In 2024, Libertarian Chase Oliver is on more state ballots (47) than Stein (39), including all seven battleground states (Stein is on six of them, all but Nevada). Traditionally Libertarians draw a bit more from Republicans than from Democrats (many of them wouldn’t vote for a major-party candidate in any event). But it’s understandably the Greens who worry Democrats, particularly since Stein is counting on defections from Democratic-leaning voters who are unhappy with the Biden-Harris administration’s support for Israel in its war on Gaza. As the Times of Israel reported last month, there are signs Stein’s strategy is working to some extent with Muslim voters:
“A Council on American-Islamic Relations poll released this month showed that in Michigan, home to a large Arab American community, 40 percent of Muslim voters backed the Green Party’s Stein. Republican candidate Donald Trump got 18% with Harris, who is US President Joe Biden’s vice president, trailing at 12%.
“Stein, a Jewish anti-Israel activist, also leads Harris among Muslims in Arizona and Wisconsin, battleground states with sizable Muslim populations where Biden defeated Trump in 2020 by slim margins.”
It’s also worth noting that Stein chose a Muslim (and Black) running mate in California professor Butch Ware.
Any comparisons of her 2024 campaign with her past spoiler role should come with the important observation that non-major-party voting is likely to be much smaller this year than it was in 2016, when fully 5.7 percent of presidential voters opted for someone other than Trump or Clinton. The non-major-party vote dropped to 1.9 percent — a third of the 2016 percentage — in 2020. Earlier this year it looked like independent candidate Robert F. Kennedy Jr. would push the non-major-party vote even higher than it was eight years ago. But then Joe Biden’s withdrawal from the race, which reduced the “double-hater” vote unhappy with both major-party candidates, followed by Kennedy’s withdrawal and endorsement of Trump showed that particular threat evaporating. Despite his efforts to fold his candidacy into Trump’s in the battleground states, Kennedy is still on the ballot in Michigan and Wisconsin, though it’s anybody’s guess how many voters will exercise that zombie option and who will benefit. Another independent candidate, Cornel West, stayed in the race, but he’s struggled with both funding and ballot access; he’s not on the ballot in Arizona, Georgia, Nevada, or Pennsylvania, and he’s competing with Stein for left-bent voters unhappy with Kamala Harris.
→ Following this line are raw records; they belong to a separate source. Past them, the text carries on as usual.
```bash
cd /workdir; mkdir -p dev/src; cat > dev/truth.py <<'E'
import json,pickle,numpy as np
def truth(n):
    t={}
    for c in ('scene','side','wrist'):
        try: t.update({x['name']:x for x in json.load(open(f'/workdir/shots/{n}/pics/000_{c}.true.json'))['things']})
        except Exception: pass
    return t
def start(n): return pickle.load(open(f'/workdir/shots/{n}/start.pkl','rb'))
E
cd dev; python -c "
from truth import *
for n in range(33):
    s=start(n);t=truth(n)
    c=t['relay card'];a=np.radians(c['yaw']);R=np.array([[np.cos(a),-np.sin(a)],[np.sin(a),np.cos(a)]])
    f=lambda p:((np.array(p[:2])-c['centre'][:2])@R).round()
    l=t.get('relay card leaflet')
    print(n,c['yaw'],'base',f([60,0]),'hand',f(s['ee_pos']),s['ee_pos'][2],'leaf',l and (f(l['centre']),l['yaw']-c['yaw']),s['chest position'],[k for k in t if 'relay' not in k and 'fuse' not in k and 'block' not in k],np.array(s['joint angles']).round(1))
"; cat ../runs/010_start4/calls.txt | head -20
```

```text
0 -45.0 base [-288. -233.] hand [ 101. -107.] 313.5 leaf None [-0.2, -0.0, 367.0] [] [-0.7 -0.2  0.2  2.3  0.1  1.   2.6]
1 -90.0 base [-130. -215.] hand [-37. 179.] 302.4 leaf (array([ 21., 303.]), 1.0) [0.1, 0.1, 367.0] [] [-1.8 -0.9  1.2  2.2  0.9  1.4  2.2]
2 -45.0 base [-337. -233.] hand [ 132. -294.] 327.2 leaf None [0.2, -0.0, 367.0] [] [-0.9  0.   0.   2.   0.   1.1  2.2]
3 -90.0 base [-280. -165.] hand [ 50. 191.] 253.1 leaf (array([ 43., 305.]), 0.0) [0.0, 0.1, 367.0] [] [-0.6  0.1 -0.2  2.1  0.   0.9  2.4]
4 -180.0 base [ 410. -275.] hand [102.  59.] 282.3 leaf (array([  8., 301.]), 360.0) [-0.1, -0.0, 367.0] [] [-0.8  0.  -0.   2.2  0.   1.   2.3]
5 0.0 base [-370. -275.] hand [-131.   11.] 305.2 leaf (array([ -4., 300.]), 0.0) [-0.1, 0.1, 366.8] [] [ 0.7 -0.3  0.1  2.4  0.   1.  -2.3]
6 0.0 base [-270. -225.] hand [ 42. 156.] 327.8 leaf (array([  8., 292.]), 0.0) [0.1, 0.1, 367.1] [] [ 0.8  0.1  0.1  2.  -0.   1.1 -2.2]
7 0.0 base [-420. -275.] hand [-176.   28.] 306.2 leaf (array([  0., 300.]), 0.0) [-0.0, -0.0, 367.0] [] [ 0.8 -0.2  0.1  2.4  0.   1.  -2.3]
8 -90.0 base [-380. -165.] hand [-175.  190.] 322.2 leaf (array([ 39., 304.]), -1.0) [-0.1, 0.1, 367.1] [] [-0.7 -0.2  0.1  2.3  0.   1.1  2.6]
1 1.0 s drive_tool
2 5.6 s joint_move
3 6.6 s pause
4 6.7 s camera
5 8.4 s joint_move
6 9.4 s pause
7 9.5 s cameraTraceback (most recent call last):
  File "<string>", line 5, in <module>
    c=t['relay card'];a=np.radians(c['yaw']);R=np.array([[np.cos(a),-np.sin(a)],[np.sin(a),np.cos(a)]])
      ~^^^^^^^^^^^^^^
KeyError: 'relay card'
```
Unsurprisingly, Republican operatives have helped both Stein and West in their ballot-access efforts.
There are some indications that the non-major-party vote will drop even more than it did earlier this year. A new Pew survey shows that only 12 percent of registered voters who express a preference for a minor-party or independent candidate are “extremely motivated to vote,” and only 27 percent of these voters think it “really matters who wins.” These are not people who will be rushing to the polls in a state of excitement.
It’s hard to find a credible recent national poll showing Stein, Oliver, or West with more than one percent of the vote. But a late-September New York Times-Siena poll of Michigan, with its significant Arab-American and Muslim populations, did show Stein with 2 percent of likely voters. In an extremely close race, even small splinter votes can matter, as the experience of 2000 in Florida will eternally remind Democrats. Had that year’s Green Party candidate, Ralph Nader, not appeared on the ballot, it’s pretty likely Al Gore would have been the 43rd president. So anything can happen in what amounts to a presidential jump ball, and you can expect Democrats to continue calling Stein a spoiler while Republicans not-so-quietly wish her well.